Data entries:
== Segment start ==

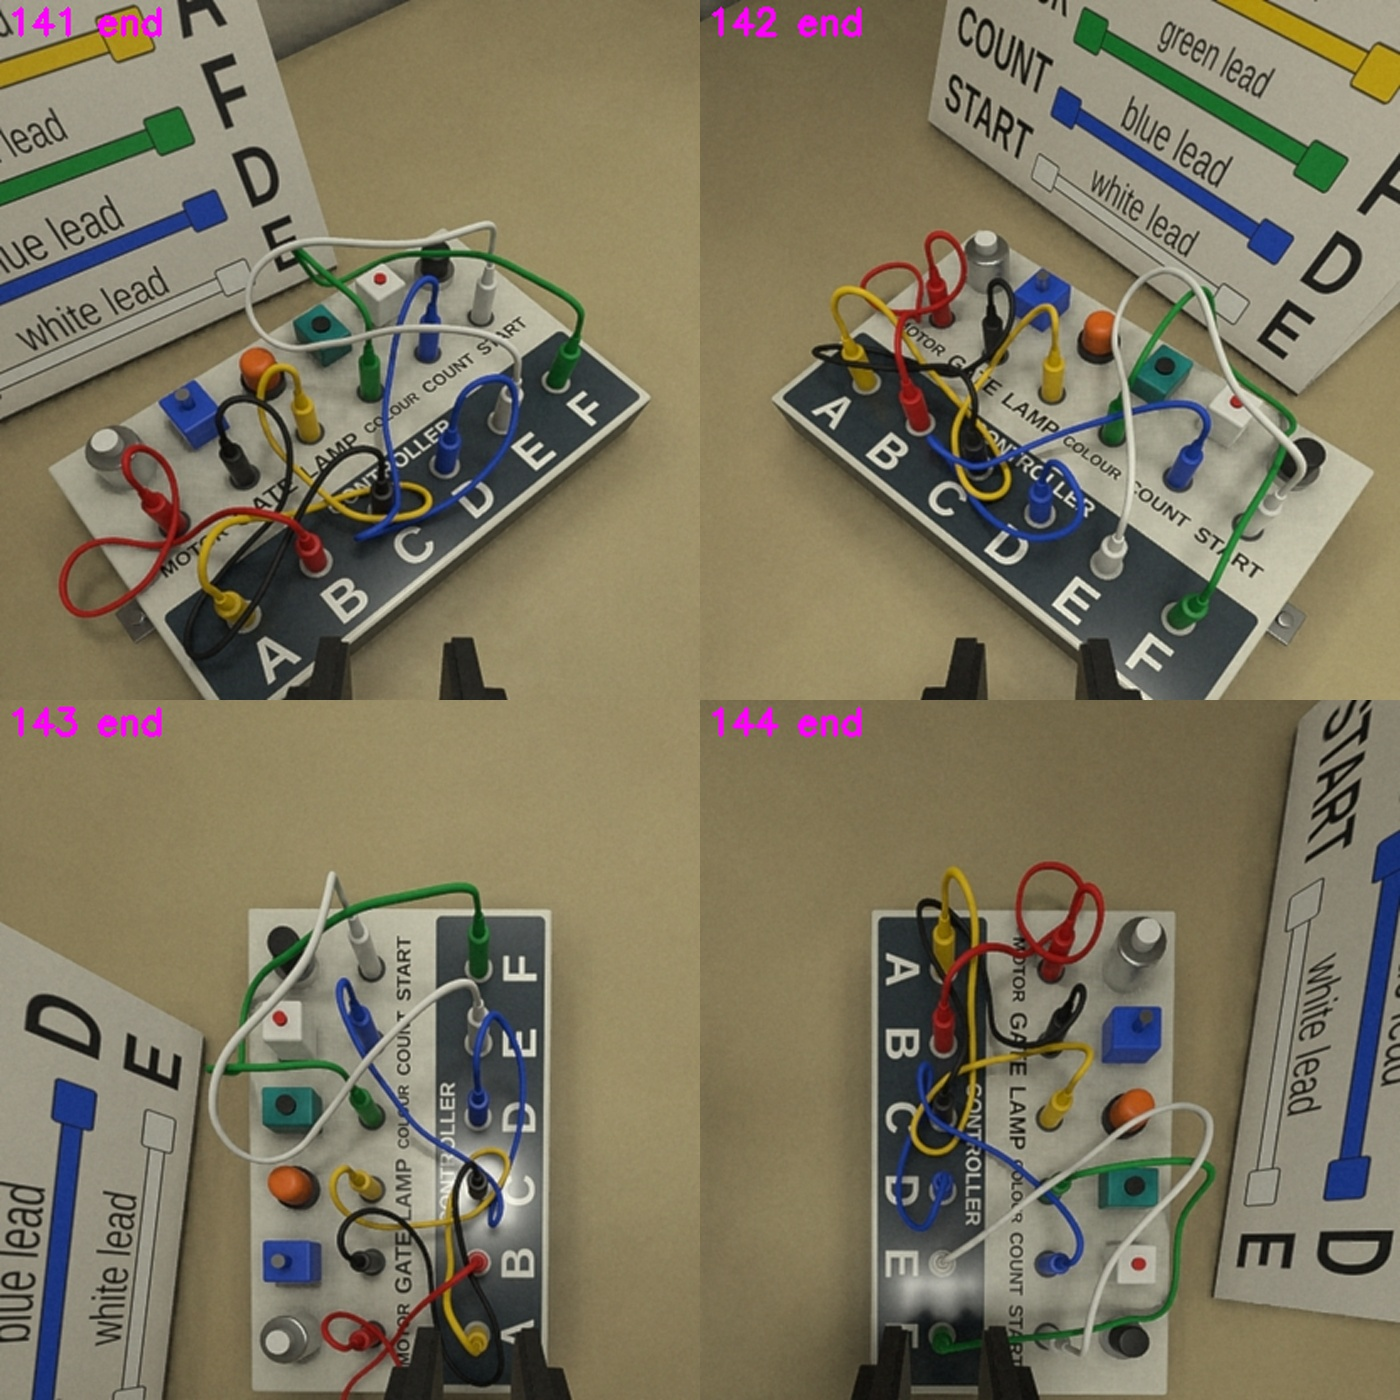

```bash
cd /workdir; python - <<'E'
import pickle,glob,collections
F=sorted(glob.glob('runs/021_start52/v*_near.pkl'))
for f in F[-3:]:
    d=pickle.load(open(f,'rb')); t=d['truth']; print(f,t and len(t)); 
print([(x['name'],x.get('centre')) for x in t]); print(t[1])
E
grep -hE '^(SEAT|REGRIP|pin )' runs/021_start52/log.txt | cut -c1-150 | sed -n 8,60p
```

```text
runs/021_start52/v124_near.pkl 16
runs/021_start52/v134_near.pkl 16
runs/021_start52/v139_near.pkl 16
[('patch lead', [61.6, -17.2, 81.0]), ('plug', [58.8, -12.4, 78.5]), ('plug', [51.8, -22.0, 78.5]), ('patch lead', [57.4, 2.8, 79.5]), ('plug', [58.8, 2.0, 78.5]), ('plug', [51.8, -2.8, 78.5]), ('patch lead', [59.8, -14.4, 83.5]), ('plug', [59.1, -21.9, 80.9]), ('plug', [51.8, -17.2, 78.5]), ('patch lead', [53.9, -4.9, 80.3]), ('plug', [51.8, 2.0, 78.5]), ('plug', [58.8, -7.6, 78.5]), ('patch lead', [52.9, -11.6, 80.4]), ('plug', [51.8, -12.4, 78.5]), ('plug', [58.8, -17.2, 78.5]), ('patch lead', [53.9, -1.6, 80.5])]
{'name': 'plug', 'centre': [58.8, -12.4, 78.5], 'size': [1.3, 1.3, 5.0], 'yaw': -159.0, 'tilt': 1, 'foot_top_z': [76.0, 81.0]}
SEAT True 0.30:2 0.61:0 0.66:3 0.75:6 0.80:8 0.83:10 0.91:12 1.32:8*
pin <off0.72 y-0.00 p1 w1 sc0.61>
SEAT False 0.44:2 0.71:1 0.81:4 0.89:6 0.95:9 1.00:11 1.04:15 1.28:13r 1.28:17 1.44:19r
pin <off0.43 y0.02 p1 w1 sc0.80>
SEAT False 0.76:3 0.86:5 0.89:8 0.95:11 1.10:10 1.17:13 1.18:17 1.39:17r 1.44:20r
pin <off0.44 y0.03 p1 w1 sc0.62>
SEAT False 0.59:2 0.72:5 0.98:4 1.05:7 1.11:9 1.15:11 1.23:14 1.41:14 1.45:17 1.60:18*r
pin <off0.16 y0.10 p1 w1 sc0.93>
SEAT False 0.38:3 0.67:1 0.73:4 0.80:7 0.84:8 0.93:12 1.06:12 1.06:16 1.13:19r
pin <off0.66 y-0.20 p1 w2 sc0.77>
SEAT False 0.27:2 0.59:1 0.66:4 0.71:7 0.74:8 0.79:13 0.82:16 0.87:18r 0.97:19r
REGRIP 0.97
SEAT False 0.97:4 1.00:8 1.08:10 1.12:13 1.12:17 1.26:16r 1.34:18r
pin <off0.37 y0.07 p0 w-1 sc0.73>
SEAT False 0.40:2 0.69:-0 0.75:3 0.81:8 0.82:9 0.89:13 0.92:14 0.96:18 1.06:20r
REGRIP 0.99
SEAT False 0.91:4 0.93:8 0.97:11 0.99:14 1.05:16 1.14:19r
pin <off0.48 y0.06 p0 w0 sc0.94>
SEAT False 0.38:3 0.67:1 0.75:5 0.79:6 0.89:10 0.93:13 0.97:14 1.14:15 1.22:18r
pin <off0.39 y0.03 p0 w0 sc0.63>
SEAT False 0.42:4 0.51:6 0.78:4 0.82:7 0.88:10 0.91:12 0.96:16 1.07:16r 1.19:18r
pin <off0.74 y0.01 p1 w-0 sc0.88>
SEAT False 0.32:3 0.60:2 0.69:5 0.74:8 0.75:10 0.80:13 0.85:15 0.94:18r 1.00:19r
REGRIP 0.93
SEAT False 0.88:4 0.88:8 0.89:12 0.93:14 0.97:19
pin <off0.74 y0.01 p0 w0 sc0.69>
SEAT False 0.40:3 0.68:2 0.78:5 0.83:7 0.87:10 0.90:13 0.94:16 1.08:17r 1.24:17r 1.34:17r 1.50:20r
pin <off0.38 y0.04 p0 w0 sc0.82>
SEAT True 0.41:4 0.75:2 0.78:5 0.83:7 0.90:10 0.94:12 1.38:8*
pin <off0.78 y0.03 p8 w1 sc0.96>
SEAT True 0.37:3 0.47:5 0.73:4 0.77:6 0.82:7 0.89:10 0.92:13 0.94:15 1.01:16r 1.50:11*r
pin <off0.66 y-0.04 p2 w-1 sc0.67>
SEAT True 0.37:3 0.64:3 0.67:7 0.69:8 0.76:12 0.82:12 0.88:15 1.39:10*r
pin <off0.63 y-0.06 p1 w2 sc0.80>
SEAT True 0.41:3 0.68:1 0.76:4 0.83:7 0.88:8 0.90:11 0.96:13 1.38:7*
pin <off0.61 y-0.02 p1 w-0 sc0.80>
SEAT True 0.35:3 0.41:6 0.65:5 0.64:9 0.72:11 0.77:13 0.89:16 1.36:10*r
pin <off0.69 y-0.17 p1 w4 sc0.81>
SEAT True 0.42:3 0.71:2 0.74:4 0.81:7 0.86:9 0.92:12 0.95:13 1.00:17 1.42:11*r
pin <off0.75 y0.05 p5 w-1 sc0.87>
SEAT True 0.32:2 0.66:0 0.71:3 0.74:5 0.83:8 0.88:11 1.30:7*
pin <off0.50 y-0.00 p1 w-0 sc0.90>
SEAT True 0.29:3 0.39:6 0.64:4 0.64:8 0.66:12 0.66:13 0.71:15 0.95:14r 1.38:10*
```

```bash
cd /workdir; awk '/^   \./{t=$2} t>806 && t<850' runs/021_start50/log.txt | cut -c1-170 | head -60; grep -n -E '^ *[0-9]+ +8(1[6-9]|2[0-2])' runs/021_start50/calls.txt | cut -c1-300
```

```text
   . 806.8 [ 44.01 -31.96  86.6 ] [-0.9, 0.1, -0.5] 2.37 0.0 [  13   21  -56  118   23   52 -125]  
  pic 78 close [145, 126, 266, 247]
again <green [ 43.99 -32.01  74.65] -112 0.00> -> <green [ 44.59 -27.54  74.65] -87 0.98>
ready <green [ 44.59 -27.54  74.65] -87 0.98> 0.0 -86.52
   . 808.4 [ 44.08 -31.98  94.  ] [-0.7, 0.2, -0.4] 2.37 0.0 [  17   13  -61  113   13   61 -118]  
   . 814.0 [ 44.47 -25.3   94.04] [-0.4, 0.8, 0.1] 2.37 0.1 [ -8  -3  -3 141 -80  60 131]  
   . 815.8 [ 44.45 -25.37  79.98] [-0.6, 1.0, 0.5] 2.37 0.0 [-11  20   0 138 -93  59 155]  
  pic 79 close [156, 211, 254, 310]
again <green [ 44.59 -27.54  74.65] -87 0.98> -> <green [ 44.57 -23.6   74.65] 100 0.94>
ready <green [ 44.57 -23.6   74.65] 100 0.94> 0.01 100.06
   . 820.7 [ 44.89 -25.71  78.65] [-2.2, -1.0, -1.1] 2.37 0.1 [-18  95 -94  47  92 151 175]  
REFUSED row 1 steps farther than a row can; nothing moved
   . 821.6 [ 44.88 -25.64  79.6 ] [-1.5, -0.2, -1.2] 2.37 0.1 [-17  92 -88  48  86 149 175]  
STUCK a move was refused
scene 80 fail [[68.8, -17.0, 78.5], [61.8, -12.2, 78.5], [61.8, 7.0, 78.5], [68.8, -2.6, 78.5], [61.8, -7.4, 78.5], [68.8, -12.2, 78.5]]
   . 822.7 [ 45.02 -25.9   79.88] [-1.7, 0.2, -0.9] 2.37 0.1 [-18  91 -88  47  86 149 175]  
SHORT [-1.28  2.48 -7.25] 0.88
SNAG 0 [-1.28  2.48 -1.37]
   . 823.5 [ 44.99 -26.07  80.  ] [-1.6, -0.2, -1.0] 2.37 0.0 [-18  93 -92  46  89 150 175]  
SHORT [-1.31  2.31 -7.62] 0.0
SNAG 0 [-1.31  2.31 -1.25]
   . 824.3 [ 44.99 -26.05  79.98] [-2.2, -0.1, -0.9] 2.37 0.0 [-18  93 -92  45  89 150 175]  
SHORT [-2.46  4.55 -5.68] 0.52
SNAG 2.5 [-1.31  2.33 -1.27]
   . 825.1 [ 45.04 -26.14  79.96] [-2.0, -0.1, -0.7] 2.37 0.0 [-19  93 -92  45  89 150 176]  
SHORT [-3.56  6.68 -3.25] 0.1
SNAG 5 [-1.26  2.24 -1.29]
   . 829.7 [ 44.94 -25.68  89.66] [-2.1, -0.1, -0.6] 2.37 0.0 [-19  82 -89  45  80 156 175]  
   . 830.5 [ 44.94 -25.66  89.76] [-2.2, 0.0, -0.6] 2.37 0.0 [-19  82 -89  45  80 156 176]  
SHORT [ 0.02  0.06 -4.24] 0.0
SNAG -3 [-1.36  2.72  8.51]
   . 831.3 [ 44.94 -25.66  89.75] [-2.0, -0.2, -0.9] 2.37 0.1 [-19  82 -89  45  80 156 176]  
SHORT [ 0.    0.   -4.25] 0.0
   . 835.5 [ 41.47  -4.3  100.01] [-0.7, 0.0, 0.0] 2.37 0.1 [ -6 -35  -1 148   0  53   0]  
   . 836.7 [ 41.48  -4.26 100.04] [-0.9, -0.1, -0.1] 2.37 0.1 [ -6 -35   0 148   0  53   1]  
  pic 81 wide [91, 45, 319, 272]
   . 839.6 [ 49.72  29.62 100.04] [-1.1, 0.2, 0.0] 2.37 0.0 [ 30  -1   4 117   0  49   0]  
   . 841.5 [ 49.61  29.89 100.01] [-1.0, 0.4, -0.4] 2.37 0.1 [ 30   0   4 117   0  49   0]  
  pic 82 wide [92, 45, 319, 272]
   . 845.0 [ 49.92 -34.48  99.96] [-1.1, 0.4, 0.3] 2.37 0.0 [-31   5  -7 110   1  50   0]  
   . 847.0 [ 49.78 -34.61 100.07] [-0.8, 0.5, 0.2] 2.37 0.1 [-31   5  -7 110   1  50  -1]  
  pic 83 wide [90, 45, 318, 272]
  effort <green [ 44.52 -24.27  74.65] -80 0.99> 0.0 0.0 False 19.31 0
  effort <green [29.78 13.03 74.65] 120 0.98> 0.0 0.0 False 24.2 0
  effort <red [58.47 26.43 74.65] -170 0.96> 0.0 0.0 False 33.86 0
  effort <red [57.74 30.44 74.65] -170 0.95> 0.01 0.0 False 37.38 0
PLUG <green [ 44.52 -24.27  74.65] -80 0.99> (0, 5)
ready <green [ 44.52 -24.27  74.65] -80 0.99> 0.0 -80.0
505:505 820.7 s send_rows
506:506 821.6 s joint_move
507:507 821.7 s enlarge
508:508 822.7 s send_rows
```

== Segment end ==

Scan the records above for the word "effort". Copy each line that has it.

  effort <green [ 44.52 -24.27  74.65] -80 0.99> 0.0 0.0 False 19.31 0
  effort <green [29.78 13.03 74.65] 120 0.98> 0.0 0.0 False 24.2 0
  effort <red [58.47 26.43 74.65] -170 0.96> 0.0 0.0 False 33.86 0
  effort <red [57.74 30.44 74.65] -170 0.95> 0.01 0.0 False 37.38 0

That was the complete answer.